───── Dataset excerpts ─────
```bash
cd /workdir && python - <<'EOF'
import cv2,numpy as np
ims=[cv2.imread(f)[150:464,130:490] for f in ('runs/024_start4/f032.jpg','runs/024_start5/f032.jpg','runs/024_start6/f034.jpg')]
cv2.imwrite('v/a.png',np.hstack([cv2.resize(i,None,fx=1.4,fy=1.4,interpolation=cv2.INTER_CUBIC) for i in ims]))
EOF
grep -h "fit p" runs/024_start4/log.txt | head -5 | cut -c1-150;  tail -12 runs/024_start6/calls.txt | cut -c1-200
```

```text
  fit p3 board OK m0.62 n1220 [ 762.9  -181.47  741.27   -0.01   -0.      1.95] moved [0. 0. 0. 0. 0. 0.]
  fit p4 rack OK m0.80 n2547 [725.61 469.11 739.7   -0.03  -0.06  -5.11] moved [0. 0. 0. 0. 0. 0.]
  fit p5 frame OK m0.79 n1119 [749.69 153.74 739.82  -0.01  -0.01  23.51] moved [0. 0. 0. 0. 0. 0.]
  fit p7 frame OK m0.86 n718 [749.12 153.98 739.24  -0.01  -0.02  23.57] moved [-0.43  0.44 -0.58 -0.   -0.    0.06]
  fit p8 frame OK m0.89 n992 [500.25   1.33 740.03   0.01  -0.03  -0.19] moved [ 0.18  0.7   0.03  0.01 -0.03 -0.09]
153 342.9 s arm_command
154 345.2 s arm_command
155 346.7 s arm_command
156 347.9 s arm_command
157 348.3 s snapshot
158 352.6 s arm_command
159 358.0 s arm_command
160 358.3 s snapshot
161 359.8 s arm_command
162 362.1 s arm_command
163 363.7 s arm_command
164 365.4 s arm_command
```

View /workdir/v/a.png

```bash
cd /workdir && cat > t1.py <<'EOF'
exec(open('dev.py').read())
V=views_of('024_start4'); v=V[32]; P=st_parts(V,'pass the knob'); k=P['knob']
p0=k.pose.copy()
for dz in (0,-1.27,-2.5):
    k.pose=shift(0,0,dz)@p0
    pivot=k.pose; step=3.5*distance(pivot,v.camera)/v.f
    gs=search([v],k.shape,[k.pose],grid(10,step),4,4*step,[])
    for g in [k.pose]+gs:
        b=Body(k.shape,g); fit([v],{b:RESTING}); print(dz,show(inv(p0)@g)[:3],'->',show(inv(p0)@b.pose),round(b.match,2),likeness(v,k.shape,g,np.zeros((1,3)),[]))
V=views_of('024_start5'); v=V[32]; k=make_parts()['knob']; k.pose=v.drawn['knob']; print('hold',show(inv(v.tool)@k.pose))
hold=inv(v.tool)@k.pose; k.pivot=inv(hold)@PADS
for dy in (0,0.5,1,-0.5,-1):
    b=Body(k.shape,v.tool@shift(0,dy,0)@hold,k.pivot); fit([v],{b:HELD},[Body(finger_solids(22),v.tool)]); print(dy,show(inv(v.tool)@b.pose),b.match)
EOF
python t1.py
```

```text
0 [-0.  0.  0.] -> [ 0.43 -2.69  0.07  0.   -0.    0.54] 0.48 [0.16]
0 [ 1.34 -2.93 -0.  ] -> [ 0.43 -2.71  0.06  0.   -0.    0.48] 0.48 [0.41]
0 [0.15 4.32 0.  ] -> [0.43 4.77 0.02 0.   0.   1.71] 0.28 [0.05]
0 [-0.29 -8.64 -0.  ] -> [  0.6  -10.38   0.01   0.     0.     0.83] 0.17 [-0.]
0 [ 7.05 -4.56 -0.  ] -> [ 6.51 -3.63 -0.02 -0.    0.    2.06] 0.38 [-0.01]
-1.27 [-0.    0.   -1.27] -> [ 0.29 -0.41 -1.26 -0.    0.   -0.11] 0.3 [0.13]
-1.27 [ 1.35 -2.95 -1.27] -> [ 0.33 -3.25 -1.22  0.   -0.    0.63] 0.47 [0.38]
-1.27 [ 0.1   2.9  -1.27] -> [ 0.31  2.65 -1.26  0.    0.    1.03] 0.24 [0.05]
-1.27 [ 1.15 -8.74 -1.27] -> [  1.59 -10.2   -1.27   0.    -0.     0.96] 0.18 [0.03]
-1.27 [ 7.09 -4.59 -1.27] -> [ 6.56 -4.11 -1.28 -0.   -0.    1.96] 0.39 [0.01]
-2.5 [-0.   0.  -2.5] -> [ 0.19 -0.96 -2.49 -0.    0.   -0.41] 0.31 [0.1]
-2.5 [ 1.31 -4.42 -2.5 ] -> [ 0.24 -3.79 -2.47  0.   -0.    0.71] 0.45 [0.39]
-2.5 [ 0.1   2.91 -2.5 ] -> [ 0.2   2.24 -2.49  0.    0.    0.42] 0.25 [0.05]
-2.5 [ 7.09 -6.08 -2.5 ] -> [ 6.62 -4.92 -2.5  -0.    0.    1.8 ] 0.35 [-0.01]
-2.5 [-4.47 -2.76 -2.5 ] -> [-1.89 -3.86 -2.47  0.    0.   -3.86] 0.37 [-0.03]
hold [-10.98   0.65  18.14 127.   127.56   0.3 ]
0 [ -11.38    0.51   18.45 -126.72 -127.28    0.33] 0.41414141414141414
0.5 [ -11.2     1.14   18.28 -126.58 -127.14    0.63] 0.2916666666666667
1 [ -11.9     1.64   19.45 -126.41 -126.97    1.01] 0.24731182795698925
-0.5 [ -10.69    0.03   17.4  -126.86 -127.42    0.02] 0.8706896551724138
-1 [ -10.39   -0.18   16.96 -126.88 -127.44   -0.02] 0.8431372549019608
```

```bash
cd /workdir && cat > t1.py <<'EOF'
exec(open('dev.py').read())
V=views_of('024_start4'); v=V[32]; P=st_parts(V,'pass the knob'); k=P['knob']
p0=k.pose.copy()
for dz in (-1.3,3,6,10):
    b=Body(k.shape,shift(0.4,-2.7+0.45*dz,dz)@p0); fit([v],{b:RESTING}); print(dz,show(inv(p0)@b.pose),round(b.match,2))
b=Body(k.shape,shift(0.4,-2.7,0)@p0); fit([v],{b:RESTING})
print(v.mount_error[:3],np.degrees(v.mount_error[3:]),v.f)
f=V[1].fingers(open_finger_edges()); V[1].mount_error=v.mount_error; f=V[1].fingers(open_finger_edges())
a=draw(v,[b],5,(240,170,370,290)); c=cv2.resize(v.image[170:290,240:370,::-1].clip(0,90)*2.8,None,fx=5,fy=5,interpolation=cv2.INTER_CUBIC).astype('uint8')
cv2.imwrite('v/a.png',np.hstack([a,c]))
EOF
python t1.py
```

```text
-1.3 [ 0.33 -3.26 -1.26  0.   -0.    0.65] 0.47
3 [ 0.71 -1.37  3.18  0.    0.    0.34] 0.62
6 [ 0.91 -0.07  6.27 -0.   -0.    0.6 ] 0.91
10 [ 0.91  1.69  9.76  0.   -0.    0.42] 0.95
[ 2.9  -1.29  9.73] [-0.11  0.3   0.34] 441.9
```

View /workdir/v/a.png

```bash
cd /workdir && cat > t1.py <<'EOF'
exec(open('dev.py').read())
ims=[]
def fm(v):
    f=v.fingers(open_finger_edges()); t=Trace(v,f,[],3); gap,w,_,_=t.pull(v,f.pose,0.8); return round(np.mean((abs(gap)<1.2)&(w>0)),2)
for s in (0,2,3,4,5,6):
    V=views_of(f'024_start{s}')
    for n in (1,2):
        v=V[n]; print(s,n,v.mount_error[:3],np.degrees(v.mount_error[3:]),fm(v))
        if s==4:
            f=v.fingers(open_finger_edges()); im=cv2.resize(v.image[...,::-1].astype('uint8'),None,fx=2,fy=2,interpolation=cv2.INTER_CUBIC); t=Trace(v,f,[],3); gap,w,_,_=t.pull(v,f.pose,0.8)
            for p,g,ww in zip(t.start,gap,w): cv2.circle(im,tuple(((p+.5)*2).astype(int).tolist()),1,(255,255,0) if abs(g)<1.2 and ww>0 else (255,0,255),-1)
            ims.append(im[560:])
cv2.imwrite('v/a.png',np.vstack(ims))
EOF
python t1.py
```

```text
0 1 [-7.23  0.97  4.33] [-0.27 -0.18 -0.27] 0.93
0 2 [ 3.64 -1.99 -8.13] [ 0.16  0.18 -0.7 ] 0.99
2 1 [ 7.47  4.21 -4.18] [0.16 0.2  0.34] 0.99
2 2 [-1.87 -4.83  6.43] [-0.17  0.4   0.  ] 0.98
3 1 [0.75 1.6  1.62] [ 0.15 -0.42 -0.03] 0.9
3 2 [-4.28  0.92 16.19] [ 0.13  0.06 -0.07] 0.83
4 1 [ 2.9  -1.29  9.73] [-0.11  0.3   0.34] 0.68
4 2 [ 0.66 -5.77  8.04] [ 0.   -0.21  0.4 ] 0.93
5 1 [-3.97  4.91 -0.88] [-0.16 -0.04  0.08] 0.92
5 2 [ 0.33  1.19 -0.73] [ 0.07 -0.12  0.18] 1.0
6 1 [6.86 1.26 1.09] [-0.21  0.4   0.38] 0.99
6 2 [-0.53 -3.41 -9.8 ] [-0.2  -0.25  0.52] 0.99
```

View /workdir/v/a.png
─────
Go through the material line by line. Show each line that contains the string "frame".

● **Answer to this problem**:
  fit p5 frame OK m0.79 n1119 [749.69 153.74 739.82  -0.01  -0.01  23.51] moved [0. 0. 0. 0. 0. 0.]
  fit p7 frame OK m0.86 n718 [749.12 153.98 739.24  -0.01  -0.02  23.57] moved [-0.43  0.44 -0.58 -0.   -0.    0.06]
  fit p8 frame OK m0.89 n992 [500.25   1.33 740.03   0.01  -0.03  -0.19] moved [ 0.18  0.7   0.03  0.01 -0.03 -0.09]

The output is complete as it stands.